Is it useful that $k(X)$ is an ordered field if $k$ either is? I have recently found that if $k$ is an ordered field, $k(X)$ is also an ordered field. Proof below, in the proof that order is defined. 
My question:
I have been never told that a field of algebraic fractions is ordered. Nor in High School or in University. So I have never seen a use of this fact. Is it really useless?
The proof:

 I'll use the positive and negative subsets way. So an ordered field $k$ has a subset $P$ such that $0$ is not in $P$, $P+P\subset P$, $P\cdot P\subset P$ and $(k\setminus P)\cdot(k\setminus P)\subset P\cup\{0\}$. And the order is defined 
 $$x\ge y\iff x-y\in P\cup\{0\}$$ 
 Reflexive, antisymmetric and transitive properties are straightforwardly proven.
 
 It is clear that $x\in P\iff x>0$.
 
 We have also that if $a,x,y\in k$,
$$\text{If }x-y, y-x\notin P\cup\{0\}\text{ then }(x-y)^2+(x-y)(y-x)=0\notin P\text{, a contradiction, so the order is total}$$
$$\text{If }x\ge y\text{ then }(a+x)-(a+y)=x-y\in P\cup\{0\}\text{ so }a+x\ge a+y$$
$$\text{If }x,y>0\text{ then }xy>0$$
 Now, assuming that such a $P$ is defined in $k$, define
 $$P_0'=\left\{ \sum_{j=0}^n a_jX^j: n\in\Bbb Z_{\ge 0}\wedge \big(\forall j((j\in\Bbb Z\wedge 0\le j\le n) \to a_j\in k\big)\wedge a_n\in P\right\}$$
 That is, $P_0'$ is the set of polynomials with positive leading coefficient. Now define 
 $$N_0'=k[X]\setminus(P_0'\cup\{0\})$$
 
 Now define $P'$ as the set of fractions $p(X)/q(X)$ where $p$ and $q$ are both in $P_0'$ or both in $N_0'$. It is easy to see that the conditions for $P'$ are satisfied, and this completes the proof.

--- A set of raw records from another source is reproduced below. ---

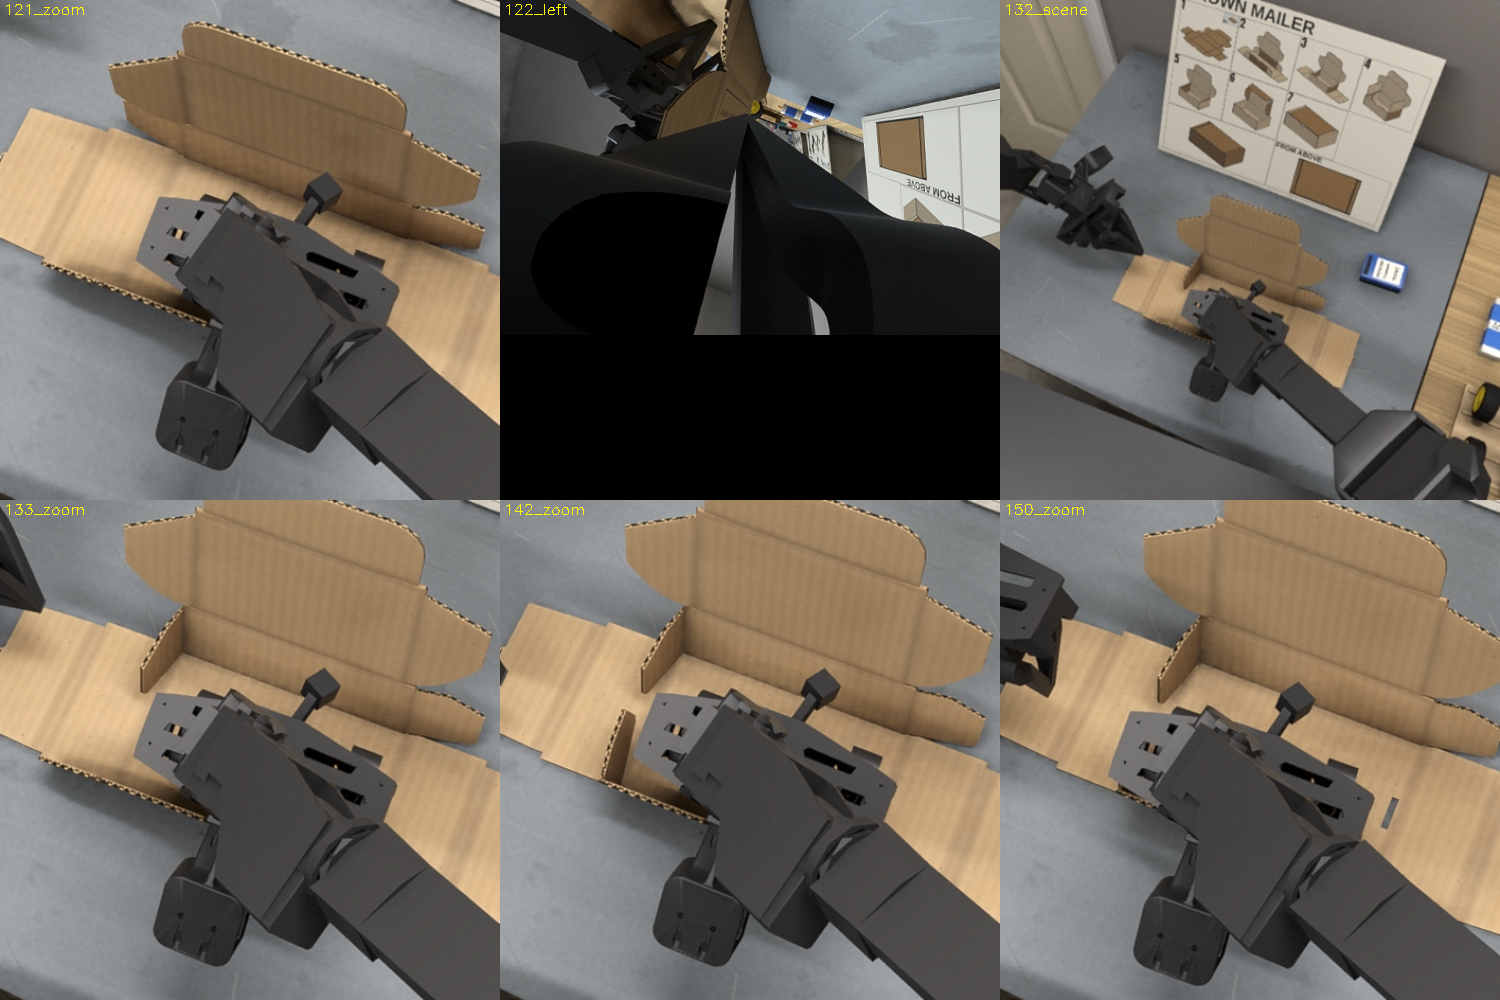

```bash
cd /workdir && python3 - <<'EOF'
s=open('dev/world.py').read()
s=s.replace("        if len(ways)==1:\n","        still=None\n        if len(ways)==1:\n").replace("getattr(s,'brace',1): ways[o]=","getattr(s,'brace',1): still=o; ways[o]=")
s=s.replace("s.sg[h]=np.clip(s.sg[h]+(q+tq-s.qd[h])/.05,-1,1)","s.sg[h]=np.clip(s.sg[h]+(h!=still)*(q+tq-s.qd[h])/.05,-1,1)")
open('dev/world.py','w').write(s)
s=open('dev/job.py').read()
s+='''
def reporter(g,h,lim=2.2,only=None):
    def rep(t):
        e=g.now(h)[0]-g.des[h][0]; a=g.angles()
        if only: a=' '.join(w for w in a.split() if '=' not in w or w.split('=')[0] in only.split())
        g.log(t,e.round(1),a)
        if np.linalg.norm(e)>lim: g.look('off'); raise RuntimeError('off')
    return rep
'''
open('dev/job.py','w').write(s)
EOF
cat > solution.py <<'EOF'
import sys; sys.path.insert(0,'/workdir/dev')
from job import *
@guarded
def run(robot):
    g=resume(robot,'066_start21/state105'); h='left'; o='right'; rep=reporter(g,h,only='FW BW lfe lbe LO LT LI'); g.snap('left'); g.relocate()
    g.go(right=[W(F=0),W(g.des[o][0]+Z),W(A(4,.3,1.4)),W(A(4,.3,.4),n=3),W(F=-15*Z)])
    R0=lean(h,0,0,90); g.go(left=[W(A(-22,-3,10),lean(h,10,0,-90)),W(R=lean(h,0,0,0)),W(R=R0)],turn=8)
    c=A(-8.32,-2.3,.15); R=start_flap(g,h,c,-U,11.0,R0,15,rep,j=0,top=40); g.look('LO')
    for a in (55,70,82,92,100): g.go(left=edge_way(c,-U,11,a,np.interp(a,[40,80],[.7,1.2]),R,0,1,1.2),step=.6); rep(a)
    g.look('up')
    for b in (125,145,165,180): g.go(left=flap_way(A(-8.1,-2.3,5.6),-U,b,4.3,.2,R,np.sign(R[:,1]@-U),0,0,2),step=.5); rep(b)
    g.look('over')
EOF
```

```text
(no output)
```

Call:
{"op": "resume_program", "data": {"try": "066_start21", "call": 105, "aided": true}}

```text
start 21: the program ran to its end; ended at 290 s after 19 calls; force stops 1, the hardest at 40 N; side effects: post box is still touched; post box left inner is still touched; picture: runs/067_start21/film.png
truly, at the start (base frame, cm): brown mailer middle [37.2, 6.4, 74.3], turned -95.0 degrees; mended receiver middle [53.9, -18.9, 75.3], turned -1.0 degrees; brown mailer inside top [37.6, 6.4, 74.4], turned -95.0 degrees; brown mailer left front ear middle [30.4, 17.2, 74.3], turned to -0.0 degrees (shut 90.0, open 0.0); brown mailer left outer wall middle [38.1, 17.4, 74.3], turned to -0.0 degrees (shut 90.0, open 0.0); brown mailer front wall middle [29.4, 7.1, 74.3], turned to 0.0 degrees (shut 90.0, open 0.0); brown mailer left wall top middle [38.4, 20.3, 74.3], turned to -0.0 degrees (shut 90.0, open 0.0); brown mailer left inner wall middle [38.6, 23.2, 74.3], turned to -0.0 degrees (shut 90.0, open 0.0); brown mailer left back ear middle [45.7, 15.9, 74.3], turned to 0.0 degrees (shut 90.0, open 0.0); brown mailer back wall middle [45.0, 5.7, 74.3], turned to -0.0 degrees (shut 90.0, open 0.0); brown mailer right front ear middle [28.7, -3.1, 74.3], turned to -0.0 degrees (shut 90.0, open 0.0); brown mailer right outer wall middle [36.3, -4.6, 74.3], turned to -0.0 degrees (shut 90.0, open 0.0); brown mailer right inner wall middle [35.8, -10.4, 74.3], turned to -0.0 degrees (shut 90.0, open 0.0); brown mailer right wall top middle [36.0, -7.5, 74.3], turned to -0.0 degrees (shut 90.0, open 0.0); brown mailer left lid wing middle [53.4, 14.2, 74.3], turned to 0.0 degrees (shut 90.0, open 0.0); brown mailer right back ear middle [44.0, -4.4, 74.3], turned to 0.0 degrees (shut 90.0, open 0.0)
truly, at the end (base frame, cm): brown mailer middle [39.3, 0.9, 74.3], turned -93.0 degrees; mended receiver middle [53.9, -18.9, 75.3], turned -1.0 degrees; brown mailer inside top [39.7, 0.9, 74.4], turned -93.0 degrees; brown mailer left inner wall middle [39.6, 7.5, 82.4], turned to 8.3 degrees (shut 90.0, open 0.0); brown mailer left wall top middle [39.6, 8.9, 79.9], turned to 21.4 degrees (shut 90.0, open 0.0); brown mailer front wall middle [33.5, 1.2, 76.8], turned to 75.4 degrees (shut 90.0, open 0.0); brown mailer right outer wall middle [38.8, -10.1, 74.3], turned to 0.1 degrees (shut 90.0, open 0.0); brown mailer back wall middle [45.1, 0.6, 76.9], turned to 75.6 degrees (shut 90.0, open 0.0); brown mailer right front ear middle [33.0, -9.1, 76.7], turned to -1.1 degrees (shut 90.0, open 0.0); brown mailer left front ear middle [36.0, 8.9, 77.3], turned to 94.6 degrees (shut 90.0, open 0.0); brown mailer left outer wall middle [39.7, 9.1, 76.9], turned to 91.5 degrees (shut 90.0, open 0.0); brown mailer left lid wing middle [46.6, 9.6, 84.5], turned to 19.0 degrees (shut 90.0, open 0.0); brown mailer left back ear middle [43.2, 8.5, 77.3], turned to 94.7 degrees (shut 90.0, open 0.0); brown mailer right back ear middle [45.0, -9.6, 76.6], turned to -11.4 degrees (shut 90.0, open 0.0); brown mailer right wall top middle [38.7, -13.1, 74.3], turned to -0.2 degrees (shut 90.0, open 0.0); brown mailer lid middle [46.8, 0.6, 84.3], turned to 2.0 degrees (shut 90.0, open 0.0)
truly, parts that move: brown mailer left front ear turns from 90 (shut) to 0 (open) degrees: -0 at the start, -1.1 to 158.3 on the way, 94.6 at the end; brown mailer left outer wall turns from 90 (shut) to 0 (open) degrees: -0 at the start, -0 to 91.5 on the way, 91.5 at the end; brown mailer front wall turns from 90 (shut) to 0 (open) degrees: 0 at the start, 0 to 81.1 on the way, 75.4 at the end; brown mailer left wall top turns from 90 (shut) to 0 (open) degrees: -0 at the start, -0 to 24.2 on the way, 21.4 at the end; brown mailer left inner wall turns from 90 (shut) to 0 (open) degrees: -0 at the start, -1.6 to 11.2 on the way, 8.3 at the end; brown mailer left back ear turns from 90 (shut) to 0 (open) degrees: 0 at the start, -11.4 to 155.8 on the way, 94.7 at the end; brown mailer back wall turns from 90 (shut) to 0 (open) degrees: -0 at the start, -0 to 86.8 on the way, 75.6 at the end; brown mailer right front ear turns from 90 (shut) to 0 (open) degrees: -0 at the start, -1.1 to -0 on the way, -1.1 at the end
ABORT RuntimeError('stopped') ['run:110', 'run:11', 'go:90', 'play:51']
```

 A: Your statement is known, I don't know any interesting consequence of this.
An alternate way to see this is the following:
Assume by contradiction that $k(X)$ is not ordered. Then, there exists rational fractions $Q_1,..,Q_n$ such that 
$$-1=(Q_1)^2+...+(Q_n)^2$$
Next, since $k$ is ordered, it has infinite characteristic. Therefore, there exists some $a \in k$ such that all the denominators in $Q_1,..,Q_n$ are non-zero at $a$.
This gives 
$$-1=(Q_1(a))^2+...+(Q_n(a))^2$$
which shows that $k$ is NOT ordered.
A: You have the definition of a "positive cone" wrong. The positive cone $P$ must be closed under addition and multiplication, must exclude $-1$ (and not $0$!) and all squares in the field must belong to $P$.
In fact, your conditions:


*

*$P$ is closed under multiplication and addition.

*$P$ excludes zero.


are satisfied by $\mathbb K\setminus\{0\}$ for any field $\mathbb K$.
I don't know if your original statement (the field of fractions of an ordered field is ordered) is true or false.
A: For instance for $k=\mathbb{Q}$, this gives the "simplest" example of non-archimedean ordered field. In fact, for every cut in $k$, there is an order on $k(X)$ or one of its quotient fields such that $X$ is made to lie in the cut.